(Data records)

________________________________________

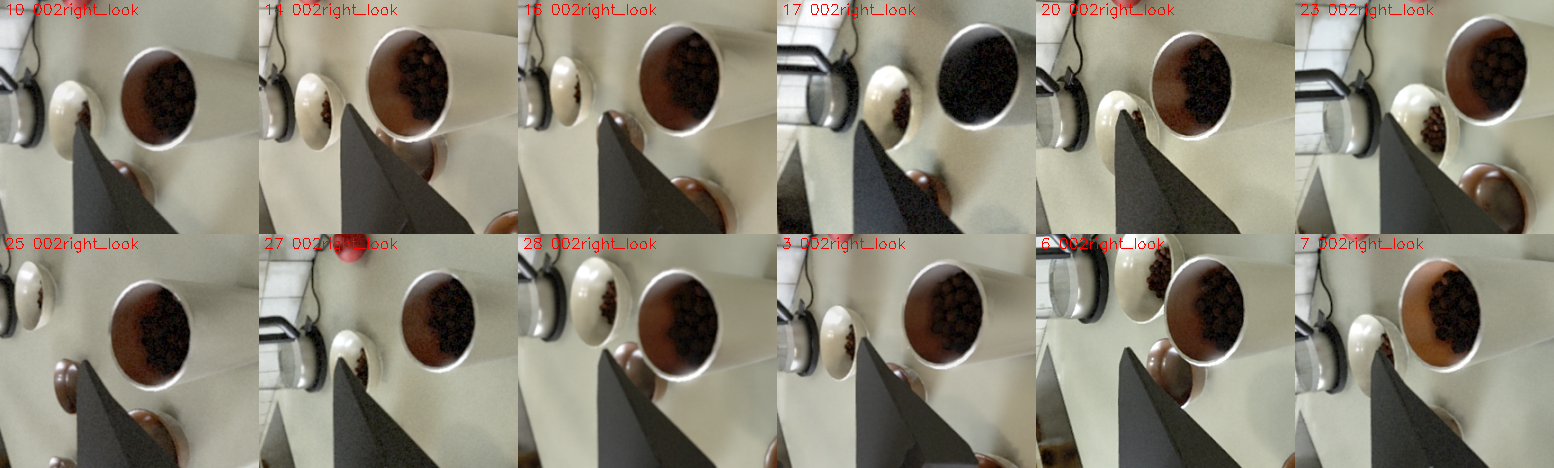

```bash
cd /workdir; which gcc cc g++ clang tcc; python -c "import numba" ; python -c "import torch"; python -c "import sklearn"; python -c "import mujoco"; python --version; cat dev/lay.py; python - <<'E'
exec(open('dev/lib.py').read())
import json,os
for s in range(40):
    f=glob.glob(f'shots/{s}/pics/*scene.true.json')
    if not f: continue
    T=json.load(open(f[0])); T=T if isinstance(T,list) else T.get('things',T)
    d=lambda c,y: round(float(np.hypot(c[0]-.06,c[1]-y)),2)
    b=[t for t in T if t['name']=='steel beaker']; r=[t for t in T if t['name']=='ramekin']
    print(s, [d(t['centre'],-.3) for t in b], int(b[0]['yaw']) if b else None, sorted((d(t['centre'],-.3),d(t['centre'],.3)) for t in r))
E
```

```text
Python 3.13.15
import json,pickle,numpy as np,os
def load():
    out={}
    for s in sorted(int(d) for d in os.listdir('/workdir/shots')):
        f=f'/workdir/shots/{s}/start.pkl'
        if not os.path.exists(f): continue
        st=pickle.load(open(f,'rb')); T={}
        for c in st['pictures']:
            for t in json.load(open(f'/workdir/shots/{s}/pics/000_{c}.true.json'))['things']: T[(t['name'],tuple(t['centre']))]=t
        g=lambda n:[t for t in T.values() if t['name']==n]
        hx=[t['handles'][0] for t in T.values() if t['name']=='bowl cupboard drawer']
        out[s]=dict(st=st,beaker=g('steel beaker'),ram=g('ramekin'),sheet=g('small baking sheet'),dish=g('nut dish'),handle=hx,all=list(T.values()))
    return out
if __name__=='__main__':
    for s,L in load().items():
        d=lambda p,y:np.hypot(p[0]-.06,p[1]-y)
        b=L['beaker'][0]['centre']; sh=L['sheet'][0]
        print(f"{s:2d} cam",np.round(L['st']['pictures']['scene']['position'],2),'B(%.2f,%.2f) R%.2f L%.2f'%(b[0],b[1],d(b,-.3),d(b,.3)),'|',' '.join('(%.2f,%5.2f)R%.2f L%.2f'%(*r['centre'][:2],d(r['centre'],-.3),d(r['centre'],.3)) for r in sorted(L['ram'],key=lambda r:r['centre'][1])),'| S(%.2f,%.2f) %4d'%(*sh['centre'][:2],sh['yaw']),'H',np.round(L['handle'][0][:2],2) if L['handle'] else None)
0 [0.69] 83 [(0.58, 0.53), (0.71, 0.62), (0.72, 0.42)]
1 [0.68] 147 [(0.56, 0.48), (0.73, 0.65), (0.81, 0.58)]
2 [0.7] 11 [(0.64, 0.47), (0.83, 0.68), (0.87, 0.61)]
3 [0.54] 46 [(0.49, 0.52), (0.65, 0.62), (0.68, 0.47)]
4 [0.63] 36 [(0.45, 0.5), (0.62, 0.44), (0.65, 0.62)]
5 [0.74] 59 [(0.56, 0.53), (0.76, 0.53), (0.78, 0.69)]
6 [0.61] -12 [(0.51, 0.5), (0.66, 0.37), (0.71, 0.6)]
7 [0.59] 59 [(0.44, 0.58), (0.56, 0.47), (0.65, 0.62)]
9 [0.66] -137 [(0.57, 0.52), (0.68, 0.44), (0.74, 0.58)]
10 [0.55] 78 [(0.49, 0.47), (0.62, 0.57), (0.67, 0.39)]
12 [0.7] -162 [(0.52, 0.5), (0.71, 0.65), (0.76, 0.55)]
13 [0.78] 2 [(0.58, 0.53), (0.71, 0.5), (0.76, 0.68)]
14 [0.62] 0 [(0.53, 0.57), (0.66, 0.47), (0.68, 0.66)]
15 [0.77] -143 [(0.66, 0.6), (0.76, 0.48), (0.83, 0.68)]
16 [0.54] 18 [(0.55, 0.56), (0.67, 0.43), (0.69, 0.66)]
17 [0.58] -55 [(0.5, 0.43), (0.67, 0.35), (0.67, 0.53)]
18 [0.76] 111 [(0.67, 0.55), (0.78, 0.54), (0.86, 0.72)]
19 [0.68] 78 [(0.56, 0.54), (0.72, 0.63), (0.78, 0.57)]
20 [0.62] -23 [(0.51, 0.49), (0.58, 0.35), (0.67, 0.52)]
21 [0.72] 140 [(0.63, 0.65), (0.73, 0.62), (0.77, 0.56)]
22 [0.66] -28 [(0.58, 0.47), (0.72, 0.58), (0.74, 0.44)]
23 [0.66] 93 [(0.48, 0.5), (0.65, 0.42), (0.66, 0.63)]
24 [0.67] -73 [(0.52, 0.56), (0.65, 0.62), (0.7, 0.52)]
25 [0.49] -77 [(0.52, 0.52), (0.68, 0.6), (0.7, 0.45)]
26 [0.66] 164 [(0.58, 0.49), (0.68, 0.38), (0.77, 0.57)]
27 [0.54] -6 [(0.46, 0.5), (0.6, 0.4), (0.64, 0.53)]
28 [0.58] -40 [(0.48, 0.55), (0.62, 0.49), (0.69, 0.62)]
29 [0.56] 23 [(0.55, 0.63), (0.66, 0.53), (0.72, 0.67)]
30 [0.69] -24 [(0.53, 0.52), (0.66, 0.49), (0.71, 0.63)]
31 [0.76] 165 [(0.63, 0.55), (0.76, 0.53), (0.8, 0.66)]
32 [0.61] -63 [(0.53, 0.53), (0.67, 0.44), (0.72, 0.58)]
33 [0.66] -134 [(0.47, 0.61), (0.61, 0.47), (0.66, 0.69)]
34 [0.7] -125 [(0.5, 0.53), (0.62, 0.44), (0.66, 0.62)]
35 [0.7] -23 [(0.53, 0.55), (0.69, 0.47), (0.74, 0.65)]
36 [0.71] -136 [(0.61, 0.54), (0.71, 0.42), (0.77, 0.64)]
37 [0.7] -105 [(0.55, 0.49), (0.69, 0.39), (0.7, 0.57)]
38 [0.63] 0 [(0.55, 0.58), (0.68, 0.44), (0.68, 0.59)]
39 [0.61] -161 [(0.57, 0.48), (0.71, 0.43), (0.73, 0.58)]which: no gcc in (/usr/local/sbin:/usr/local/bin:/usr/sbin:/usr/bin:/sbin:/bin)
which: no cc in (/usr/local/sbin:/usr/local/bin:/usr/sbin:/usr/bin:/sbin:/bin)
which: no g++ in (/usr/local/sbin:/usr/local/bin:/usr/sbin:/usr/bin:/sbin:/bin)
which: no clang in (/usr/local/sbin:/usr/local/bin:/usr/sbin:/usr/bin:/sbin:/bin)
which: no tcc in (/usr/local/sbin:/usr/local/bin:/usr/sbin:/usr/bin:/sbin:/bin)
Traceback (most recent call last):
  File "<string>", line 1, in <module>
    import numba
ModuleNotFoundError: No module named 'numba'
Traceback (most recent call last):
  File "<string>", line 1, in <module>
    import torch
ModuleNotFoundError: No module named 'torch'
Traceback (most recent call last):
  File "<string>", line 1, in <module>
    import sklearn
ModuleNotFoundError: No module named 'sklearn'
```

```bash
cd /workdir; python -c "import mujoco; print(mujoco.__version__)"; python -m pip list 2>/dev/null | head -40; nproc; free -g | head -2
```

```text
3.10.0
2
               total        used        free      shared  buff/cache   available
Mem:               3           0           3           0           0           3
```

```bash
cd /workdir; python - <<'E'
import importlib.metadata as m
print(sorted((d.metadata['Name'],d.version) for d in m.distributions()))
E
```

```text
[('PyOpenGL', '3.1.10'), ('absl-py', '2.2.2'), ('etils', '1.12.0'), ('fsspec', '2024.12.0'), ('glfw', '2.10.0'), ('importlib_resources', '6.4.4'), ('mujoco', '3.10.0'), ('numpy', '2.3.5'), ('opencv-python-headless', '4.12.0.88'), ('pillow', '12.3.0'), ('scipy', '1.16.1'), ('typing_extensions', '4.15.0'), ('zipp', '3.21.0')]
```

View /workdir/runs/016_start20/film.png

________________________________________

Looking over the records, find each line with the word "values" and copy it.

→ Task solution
        g=lambda n:[t for t in T.values() if t['name']==n]
        hx=[t['handles'][0] for t in T.values() if t['name']=='bowl cupboard drawer']
        out[s]=dict(st=st,beaker=g('steel beaker'),ram=g('ramekin'),sheet=g('small baking sheet'),dish=g('nut dish'),handle=hx,all=list(T.values()))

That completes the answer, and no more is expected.